The sideshow star and the giraffe keeper got along well, and most significantly, the giraffe keeper didn’t find the sideshow star disgusting. Bevan, on the other hand, decided to jeopardise her job and obtain a new look. A beauty parlour in the area hired professionals to work their magic on her.

Some people thought that the manicure, massage, permanent, and other treatments made her seem better, while others told a newspaper that “the rouge and powder and the rest were out of place in Mary Ann’s face like lace curtains on the portholes of a dreadnought.”

The woman, who was still ugly, said, “I guess I’ll have to get back to work” after viewing the effect for herself. Her job was safe. There is no news about how the giraffe keeper felt.

Bevan kept showing herself for the next few years, even though the condition made her more and more blind and painful.

When she died in 1933 at the age of 59, she lost her distinction as the World’s Ugliest Woman. As she wanted, she is now buried at the Ladywell and Brockley Cemetery in South London.

The Hallmark Controversy

Hallmark Cards developed a birthday card in the UK in the early 2000s that had Bevan’s picture on it. The card mentioned the dating show Blind Date, and the “joke” was that Mary Ann was the blind date.

A Dutch doctor complained that it was rude to a woman whose body had been changed by a sickness.
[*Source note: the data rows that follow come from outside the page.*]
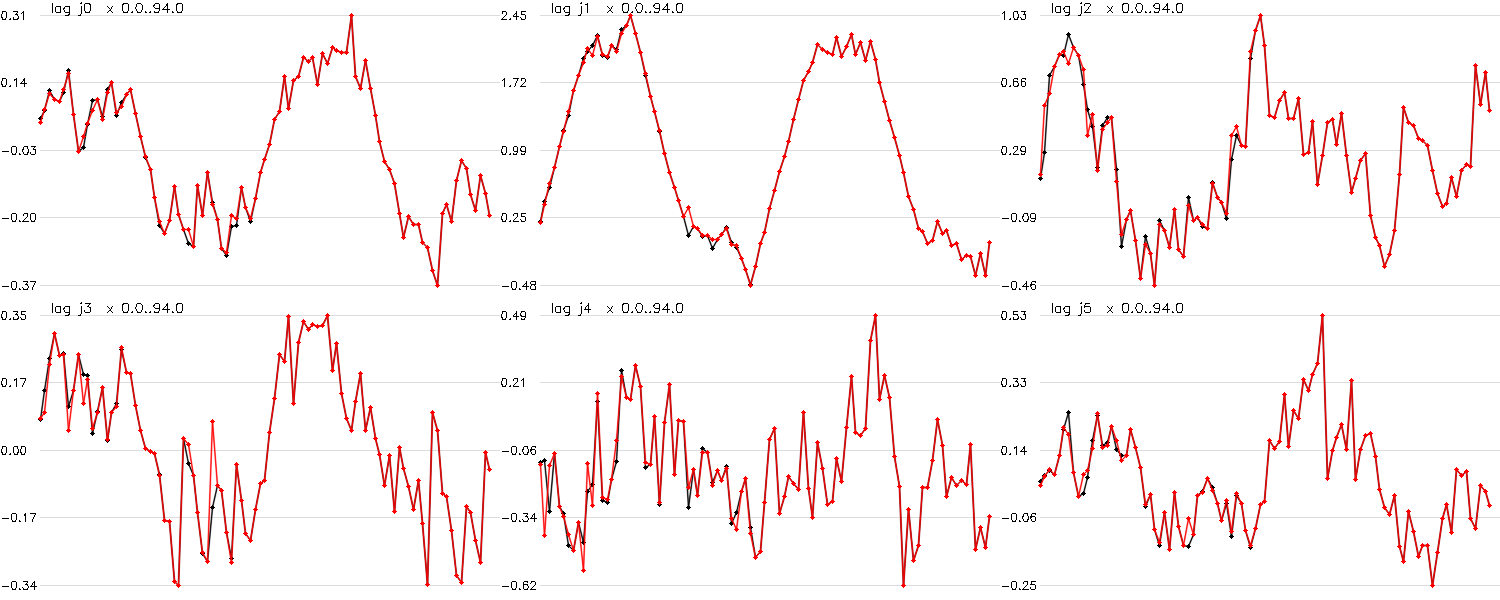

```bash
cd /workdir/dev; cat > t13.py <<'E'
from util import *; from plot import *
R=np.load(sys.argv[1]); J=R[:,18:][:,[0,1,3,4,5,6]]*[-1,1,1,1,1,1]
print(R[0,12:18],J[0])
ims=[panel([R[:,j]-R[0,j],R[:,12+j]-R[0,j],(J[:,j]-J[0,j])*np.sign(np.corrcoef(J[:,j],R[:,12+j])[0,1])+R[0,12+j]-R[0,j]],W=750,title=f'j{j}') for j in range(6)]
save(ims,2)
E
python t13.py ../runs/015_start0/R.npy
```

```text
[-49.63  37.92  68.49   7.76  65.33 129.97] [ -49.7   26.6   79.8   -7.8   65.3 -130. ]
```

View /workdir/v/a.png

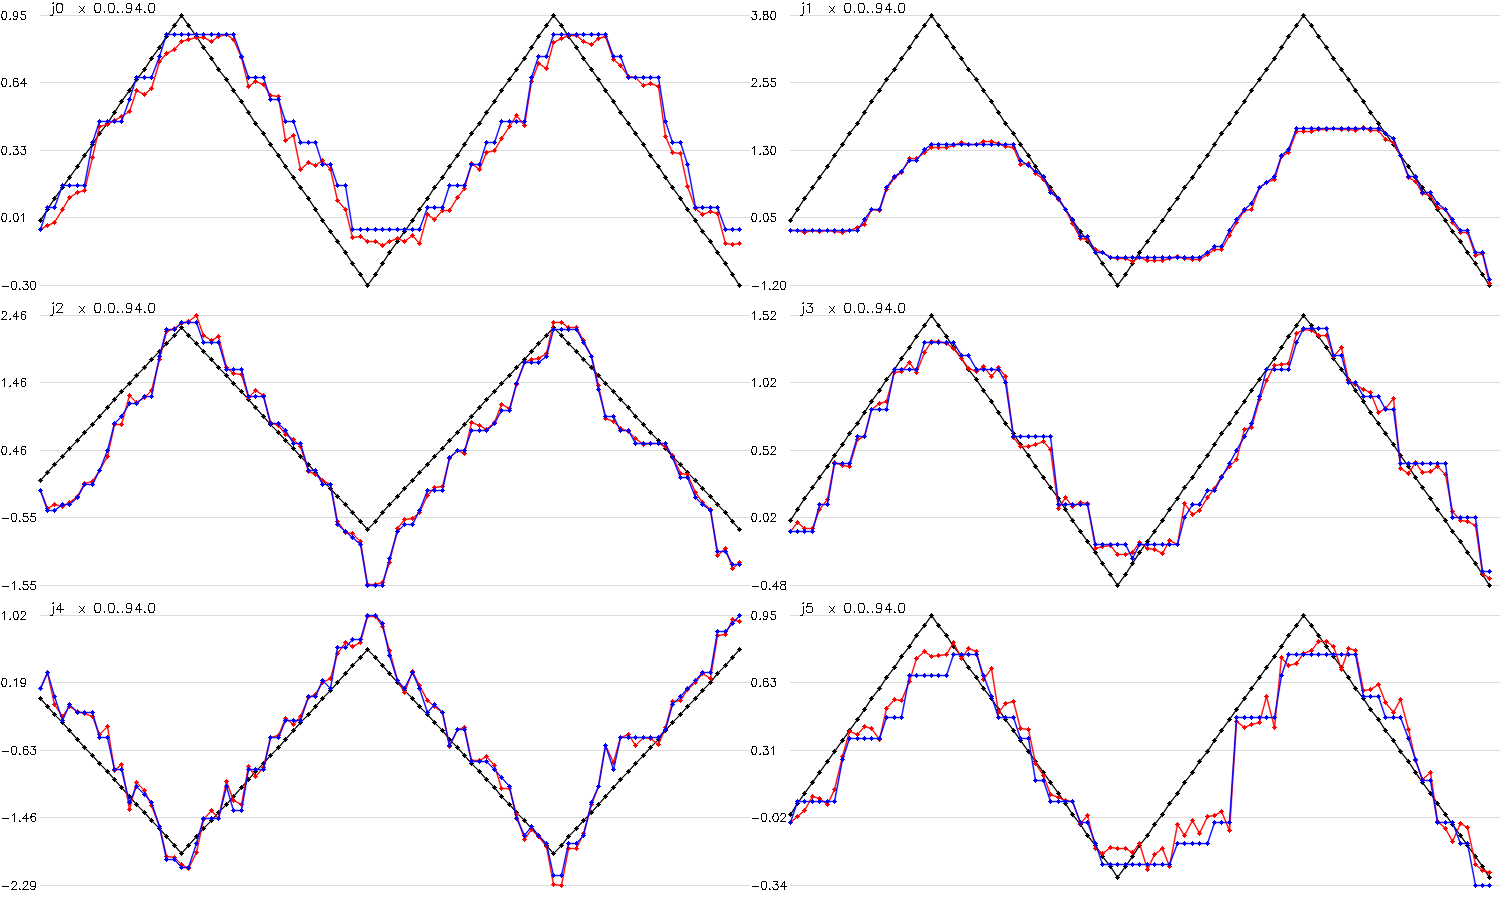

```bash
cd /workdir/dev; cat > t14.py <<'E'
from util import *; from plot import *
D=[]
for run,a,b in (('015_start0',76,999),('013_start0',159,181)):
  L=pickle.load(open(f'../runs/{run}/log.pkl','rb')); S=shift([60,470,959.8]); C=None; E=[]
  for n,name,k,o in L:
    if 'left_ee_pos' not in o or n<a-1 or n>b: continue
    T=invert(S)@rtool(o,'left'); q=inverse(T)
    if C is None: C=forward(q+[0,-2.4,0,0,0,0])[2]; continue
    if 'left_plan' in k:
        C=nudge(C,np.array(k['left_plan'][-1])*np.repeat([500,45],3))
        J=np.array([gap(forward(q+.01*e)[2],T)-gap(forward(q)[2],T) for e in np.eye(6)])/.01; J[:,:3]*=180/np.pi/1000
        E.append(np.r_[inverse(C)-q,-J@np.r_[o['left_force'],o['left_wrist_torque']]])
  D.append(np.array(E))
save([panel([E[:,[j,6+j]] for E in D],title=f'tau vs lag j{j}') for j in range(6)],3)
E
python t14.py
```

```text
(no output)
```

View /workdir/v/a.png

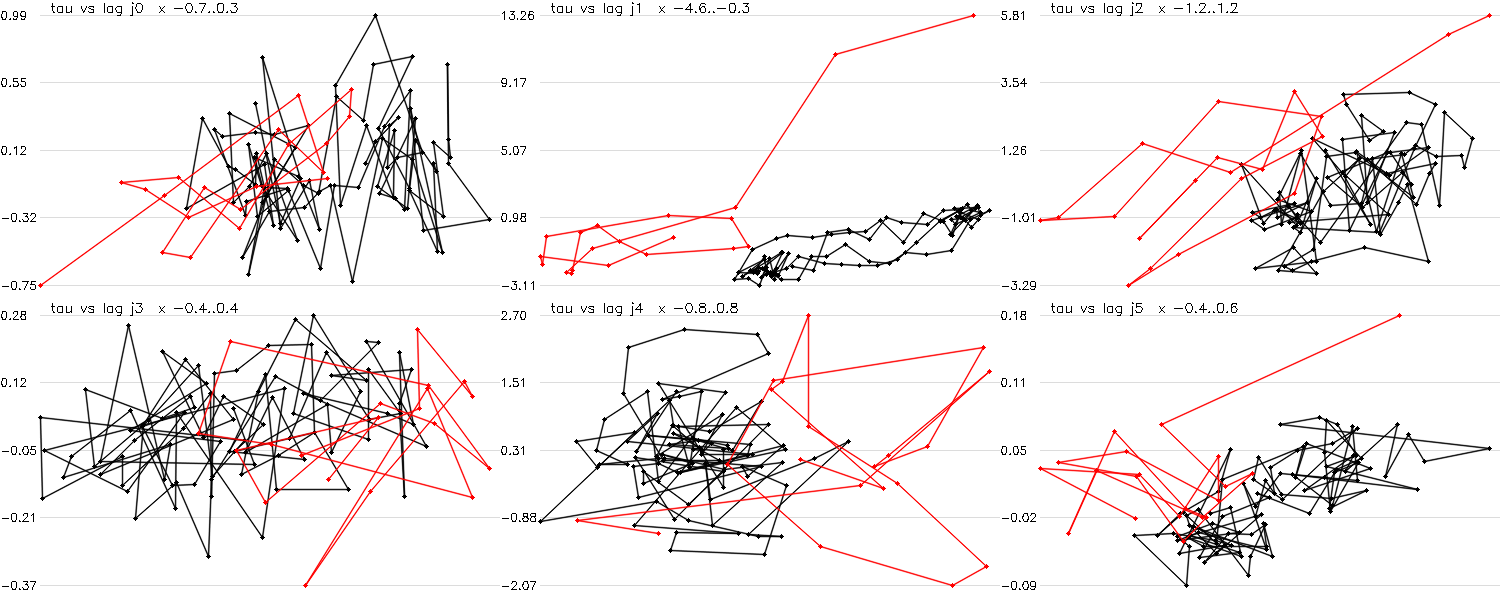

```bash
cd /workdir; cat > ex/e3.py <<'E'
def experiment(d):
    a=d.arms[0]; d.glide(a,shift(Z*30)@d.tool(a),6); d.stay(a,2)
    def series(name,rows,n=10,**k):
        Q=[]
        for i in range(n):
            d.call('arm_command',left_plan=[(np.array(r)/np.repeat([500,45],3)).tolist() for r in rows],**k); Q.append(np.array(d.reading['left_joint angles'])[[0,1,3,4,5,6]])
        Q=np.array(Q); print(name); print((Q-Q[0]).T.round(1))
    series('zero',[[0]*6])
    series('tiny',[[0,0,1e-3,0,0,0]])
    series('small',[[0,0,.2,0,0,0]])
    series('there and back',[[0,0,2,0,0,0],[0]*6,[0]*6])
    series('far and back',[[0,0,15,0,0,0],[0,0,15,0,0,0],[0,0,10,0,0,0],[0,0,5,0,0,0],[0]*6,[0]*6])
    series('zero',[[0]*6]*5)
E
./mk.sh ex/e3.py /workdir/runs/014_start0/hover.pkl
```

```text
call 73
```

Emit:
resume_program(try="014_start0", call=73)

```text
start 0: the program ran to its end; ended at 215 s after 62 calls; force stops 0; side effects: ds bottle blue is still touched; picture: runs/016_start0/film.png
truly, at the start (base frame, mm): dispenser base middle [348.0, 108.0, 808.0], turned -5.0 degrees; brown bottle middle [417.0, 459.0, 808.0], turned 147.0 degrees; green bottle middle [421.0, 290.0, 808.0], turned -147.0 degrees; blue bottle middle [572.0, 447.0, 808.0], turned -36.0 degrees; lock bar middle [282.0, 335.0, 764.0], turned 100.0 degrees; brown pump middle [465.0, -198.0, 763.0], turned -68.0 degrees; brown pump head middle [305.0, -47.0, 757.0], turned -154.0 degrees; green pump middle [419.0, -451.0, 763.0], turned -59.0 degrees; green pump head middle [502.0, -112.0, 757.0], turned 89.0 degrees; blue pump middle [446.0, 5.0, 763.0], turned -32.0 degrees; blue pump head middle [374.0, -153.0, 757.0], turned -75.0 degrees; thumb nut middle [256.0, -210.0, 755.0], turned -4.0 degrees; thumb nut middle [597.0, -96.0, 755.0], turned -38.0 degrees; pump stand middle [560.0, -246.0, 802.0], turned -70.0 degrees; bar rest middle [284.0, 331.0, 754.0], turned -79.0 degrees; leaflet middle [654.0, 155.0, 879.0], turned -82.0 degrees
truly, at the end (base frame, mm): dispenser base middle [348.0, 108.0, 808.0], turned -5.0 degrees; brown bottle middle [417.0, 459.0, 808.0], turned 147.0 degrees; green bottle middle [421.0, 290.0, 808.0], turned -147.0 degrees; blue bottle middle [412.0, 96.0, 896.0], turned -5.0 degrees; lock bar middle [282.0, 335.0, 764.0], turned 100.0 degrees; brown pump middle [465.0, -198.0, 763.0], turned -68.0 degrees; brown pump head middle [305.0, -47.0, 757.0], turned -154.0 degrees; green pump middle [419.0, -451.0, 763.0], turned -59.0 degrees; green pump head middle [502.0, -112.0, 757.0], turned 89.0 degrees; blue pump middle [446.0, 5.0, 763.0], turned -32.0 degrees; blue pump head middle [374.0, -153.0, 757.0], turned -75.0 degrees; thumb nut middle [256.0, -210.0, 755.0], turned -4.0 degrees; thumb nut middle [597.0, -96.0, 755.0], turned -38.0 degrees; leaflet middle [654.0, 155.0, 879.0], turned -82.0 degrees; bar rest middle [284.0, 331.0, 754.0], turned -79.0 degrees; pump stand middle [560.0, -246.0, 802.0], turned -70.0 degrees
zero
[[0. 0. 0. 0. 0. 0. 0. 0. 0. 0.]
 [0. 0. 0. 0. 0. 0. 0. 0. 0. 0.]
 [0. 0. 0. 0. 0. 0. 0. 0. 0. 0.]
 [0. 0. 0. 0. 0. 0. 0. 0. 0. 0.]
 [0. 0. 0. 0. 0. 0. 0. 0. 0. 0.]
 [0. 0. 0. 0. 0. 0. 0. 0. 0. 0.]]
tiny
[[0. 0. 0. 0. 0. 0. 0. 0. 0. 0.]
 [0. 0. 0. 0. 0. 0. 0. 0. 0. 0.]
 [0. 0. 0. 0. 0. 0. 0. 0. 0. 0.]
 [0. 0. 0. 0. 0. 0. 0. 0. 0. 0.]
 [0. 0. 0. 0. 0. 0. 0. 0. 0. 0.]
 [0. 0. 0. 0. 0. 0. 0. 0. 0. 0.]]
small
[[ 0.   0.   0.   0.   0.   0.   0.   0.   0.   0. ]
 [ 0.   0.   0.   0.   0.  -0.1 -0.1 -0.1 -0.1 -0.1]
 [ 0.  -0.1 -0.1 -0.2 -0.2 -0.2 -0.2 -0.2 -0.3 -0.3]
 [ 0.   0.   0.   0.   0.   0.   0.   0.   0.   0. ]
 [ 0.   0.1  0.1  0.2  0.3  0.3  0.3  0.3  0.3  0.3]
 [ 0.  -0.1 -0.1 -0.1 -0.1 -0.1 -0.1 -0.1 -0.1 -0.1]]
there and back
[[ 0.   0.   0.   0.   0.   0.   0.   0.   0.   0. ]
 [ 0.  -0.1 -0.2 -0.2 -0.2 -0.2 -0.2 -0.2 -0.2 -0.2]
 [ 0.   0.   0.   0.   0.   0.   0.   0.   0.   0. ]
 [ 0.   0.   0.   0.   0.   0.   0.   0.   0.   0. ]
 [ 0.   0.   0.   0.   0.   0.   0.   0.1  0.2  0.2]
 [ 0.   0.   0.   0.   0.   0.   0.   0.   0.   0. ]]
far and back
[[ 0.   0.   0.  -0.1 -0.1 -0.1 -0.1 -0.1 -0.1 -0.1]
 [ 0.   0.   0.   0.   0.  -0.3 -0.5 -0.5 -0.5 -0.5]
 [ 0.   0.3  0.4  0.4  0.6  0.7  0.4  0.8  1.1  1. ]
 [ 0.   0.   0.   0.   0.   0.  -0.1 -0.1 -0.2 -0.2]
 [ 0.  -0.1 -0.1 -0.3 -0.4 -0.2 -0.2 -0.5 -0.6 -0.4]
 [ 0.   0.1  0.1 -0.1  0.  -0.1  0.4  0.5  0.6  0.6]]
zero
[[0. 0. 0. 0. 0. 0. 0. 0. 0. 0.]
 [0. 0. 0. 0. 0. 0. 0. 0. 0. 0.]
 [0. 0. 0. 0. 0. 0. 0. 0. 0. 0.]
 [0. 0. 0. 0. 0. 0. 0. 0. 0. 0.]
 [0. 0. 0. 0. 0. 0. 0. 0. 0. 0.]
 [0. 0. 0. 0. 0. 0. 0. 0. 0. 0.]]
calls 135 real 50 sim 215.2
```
Hallmark said it would cease selling the card, but it would not take back any of the cards that were already out there. “Once we found out that this woman was sick instead of just ugly, we took the card back right away because it would have been wrong to make fun of someone who was sick,” said Lisa Palillo, Hallmark’s communications manager.

Mary Ann Bevan with her children.

Wouter de Herder, a consultant endocrinologist at the Erasmus Medical Centre in Rotterdam, the Netherlands, said he was horrified when he noticed the card for sale while on vacation in the UK. He remarked, “I knew right away that the picture was of Mary Ann Bevan because I had just written an article about her.” “She used to be a pretty young nurse in London, but then she got a painful disease called acromegaly.”

“This caused bones and faces to become misshapen, which couldn’t be effectively corrected back then. Because her husband had died, the only way she could support her four kids was to be in a freak show and be labelled the ugliest woman in the world.

She was in a lot of performances in England and then later in the US, but she had a terrible, awful life. I don’t think it’s ethical to use her picture to make a nasty birthday card in 2006. I think this card is rude to everyone who has the same problem.

A freak show line up.

(Photo credit: Wikimedia Commons / Flickr / Pinterest / American Sideshow By Marc Hartzman / American Philosophical Society).